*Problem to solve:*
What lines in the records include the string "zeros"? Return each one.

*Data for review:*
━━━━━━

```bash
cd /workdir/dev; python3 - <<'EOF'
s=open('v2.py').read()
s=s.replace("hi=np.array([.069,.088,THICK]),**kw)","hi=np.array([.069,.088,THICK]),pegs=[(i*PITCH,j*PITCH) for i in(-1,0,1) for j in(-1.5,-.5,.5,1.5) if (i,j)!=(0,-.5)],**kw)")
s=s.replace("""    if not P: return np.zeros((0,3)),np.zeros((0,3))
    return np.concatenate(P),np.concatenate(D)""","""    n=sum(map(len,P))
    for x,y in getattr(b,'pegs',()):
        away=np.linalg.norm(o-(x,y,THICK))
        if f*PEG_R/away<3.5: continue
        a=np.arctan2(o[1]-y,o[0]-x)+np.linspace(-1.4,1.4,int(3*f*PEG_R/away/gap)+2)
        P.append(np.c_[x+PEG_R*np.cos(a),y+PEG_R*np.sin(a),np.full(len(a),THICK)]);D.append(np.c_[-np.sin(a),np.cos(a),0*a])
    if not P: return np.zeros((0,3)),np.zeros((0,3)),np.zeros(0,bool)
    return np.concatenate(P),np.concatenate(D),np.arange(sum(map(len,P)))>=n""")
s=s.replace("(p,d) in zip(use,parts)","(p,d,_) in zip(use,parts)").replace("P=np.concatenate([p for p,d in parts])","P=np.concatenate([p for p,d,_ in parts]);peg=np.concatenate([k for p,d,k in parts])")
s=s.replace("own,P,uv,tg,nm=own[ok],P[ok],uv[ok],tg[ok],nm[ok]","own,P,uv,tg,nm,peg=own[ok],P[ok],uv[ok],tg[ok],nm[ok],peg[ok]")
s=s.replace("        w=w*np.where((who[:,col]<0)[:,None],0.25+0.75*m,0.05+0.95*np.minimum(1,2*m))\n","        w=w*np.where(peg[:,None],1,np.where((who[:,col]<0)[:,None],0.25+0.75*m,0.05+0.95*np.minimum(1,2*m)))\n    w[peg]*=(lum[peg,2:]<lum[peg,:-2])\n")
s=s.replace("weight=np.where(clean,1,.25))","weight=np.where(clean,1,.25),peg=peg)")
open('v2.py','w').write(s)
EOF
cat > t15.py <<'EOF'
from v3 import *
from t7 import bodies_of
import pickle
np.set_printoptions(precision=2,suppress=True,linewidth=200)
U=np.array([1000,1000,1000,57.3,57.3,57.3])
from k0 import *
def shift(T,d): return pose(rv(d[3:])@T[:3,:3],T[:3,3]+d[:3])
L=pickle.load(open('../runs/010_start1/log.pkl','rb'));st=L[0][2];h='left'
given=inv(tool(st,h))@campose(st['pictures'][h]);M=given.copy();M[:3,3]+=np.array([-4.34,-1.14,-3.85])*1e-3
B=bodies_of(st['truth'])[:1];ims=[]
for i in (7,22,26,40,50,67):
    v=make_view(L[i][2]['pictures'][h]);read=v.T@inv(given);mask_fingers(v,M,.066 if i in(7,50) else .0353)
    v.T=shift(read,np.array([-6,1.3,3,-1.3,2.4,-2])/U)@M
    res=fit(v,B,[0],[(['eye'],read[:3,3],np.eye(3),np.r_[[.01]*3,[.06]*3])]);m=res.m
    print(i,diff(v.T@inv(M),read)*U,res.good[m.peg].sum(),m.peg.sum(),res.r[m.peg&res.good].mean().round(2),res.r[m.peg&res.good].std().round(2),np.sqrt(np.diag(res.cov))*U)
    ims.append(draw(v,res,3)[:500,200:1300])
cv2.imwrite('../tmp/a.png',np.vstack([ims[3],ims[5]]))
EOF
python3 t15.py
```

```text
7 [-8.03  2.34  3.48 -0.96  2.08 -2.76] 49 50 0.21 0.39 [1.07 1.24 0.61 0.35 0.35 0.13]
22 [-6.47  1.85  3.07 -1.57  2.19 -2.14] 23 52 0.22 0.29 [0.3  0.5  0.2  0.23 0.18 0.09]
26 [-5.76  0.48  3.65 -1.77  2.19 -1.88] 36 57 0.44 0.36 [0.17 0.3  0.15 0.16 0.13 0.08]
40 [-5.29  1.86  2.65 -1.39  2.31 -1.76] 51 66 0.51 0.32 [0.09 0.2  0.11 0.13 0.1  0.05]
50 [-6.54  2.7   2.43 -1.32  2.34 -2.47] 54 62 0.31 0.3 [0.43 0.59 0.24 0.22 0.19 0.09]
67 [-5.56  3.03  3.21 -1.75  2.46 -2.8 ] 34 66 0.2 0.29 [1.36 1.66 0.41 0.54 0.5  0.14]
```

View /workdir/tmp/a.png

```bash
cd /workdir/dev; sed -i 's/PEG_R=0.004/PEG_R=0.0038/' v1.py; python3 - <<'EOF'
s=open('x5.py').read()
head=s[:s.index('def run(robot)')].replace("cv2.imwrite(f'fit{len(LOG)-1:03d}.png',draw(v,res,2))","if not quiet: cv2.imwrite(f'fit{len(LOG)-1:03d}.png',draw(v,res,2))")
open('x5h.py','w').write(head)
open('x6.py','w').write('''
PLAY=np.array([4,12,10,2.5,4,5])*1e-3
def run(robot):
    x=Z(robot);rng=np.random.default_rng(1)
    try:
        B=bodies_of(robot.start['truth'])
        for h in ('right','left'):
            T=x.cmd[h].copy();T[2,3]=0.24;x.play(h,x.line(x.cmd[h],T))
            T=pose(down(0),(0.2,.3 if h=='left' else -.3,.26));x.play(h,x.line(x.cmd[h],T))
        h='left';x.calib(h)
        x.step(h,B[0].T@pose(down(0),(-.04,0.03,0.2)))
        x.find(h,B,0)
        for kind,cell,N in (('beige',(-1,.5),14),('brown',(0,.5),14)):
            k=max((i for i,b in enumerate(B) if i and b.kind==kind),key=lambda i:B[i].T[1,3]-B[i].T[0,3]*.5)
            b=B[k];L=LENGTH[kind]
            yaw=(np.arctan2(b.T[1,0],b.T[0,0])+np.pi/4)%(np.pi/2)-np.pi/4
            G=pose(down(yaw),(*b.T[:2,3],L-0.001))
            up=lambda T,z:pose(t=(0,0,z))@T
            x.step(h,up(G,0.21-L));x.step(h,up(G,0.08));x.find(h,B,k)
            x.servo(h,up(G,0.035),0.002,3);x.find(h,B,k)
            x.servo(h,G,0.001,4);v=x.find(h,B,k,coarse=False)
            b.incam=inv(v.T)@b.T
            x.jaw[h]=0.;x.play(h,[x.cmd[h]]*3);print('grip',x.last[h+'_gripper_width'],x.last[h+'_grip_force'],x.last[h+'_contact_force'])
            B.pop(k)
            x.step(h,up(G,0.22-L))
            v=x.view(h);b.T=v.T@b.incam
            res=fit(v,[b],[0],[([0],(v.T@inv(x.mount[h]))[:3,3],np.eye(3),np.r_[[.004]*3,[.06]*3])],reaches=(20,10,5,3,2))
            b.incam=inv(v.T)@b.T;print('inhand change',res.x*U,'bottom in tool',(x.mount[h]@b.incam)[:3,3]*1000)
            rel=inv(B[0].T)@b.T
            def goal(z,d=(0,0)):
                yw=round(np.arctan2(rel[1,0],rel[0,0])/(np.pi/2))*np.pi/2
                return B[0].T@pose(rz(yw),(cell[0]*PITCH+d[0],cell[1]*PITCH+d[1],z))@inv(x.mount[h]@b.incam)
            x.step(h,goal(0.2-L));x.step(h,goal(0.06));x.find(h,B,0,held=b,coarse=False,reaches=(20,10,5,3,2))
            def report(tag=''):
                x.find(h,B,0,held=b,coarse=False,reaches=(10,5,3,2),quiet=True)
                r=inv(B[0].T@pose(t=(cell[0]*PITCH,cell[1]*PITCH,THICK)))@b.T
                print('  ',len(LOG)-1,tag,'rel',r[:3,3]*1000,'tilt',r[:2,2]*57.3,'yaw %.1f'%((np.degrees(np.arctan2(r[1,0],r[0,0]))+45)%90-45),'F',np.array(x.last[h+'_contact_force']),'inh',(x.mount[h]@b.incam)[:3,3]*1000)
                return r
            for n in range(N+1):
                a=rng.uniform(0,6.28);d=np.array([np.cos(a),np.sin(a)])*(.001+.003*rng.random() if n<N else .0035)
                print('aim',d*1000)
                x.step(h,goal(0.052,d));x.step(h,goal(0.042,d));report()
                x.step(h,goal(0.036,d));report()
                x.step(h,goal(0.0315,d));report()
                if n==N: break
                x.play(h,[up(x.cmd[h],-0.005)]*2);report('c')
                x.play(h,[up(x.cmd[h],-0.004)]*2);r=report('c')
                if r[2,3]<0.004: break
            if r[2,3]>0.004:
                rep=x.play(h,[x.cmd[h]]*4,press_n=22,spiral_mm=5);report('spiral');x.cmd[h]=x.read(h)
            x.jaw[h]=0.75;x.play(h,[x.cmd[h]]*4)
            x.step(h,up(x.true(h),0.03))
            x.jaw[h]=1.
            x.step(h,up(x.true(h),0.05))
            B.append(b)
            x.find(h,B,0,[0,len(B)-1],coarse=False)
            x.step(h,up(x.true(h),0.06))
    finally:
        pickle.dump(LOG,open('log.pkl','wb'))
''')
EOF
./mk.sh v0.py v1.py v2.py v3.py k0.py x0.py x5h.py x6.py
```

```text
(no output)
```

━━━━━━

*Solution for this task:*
s=s.replace("""    if not P: return np.zeros((0,3)),np.zeros((0,3))
    if not P: return np.zeros((0,3)),np.zeros((0,3)),np.zeros(0,bool)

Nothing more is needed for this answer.